Which of the following is the solution to the matrix equation below?

[0 9 2] [18]
[3 2 1] x=[5]
[1 -1 0] [-1]

a) [-3 -2 18]

b) [-3 2 -18]

c) [-3]
[-2]
[18]

d)[-3]
[2]
[-18]

To find the solution to the matrix equation, you need to solve for the values of x, y, and z in the equation Ax = b, where A is the given matrix, x is the unknown vector, and b is the right-hand side vector.

To solve this equation, you can use the inverse of matrix A. If A is invertible, the solution to the equation is given by x = A^(-1)b.

First, you need to calculate the inverse of matrix A. If A is a 3x3 matrix [a b c; d e f; g h i], the formula to calculate its inverse is:

A^(-1) = (1/det(A)) * adj(A)

Where det(A) is the determinant of matrix A, and adj(A) is the adjugate of A.

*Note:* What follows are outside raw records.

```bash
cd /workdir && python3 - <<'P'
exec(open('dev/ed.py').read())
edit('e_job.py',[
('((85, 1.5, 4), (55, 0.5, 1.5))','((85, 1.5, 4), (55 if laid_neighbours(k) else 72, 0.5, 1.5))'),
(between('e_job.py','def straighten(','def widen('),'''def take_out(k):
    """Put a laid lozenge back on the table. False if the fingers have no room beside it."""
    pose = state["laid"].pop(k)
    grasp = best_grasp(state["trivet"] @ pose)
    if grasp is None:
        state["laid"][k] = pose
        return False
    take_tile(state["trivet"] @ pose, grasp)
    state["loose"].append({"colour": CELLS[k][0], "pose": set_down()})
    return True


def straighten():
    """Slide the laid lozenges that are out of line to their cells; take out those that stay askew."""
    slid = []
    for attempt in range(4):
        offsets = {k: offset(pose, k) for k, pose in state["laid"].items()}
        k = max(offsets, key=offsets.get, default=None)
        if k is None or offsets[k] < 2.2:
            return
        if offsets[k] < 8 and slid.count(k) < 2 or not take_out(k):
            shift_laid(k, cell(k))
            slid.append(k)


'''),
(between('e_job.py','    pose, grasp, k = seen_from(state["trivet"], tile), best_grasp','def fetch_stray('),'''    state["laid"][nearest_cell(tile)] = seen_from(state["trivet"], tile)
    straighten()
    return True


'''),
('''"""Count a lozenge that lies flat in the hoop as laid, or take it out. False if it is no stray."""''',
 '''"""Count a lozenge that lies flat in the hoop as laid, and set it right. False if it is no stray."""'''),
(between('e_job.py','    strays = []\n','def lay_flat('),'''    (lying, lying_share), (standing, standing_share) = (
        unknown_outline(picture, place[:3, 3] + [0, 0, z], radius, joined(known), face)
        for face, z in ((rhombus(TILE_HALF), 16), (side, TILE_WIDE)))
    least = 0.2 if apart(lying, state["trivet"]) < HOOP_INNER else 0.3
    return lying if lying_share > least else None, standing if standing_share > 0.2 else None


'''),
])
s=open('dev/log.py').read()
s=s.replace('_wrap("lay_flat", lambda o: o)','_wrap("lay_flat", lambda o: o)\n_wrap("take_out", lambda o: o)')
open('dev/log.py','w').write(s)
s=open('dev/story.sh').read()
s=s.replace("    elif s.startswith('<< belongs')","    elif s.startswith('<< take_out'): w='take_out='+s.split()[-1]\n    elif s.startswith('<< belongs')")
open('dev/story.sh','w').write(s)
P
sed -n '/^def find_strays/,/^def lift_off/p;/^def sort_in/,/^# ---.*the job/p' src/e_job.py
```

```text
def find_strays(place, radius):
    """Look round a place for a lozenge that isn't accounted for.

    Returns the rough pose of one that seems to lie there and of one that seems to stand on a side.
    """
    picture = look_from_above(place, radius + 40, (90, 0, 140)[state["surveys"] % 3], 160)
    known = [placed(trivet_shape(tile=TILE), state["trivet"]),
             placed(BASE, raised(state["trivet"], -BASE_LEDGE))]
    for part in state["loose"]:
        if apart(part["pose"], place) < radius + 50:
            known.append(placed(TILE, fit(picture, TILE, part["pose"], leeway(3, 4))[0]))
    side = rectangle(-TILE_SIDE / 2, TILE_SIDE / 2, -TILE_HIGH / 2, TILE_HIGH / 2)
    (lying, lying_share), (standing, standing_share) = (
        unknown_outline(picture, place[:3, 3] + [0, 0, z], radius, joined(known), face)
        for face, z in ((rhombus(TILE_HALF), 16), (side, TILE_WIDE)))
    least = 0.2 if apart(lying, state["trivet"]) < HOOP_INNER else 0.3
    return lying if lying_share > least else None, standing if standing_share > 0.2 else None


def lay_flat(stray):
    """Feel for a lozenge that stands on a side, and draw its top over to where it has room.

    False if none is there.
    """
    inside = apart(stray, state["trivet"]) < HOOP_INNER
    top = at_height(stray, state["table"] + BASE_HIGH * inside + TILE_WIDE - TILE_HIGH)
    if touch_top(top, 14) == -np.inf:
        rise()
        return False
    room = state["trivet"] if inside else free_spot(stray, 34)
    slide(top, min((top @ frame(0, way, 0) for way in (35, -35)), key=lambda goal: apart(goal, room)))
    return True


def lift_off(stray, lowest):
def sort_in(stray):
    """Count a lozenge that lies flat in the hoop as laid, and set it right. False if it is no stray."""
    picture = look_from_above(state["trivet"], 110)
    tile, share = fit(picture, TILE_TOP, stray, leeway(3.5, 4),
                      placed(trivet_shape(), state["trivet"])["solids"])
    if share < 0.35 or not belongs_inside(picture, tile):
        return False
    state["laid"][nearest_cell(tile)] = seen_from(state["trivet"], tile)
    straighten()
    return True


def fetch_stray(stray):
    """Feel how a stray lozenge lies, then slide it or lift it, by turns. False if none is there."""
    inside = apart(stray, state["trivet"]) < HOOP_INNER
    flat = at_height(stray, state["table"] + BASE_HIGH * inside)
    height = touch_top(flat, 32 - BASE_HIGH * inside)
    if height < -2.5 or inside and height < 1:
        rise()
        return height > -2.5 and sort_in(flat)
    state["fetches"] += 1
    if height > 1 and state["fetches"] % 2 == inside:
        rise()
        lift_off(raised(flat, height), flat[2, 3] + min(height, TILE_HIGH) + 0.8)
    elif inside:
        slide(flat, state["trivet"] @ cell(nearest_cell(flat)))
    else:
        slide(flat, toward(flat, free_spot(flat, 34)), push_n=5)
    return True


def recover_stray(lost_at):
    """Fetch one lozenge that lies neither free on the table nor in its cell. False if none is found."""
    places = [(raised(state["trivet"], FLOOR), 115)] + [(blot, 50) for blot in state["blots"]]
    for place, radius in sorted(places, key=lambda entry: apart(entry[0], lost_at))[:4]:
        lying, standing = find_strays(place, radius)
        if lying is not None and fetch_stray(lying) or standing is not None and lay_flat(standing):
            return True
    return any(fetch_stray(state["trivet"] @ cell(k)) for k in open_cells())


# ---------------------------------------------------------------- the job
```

Calculating the determinant:
det(A) = 0(2*0 - (-1)*(-1)) - 9(3*0 - (-1)*1) + 2(3*(-1) - 2*1)
= 0 - 9(-1) + 2(-5)
= -9 + (-10)
= -19

Calculating the adjugate:
adj(A) = [e*i - f*h, -(d*i - f*g), d*h - e*g;
-(b*i - c*h), a*i - c*g, -(a*h - b*g);
b*f - c*e, -(a*f - c*d), a*e - b*d]
= [2*0 - 1*(-1), -((3*0 - 1*1)), 3*(-1) - 2*1;
- (9*0 - 1*(-1)), 0*0 - 1*2, - (0*(-1) - 1*3);
9*(-1) - 2*0, - (0*(-1) - 9*3), 0*0 - 9*2]
= [1, -1, -5;
1, -2, 3;
-9, -27, 0]

Now, you can calculate the inverse of matrix A:
A^(-1) = (1/det(A)) * adj(A)
= (-1/19) * [1, -1, -5;
1, -2, 3;
-9, -27, 0]
= [-(1/19), 1/19, 5/19;
-(1/19), 2/19, -3/19;
9/19, 27/19, 0]

Next, multiply the inverse of matrix A by the vector b to find the solution x:
x = A^(-1)b
= [-(1/19), 1/19, 5/19; -(1/19), 2/19, -3/19; 9/19, 27/19, 0] * [18; 5; -1]
= [(-1/19)*18 + (1/19)*5 + (5/19)*(-1); (-(1/19))*18 + (2/19)*5 + (-3/19)*(-1); (9/19)*18 + (27/19)*5 + 0*(-1)]
= [-3; 2; -18]

Therefore, the solution to the matrix equation is x = [-3; 2; -18].

The correct answer from the given options is d) [-3; 2; -18].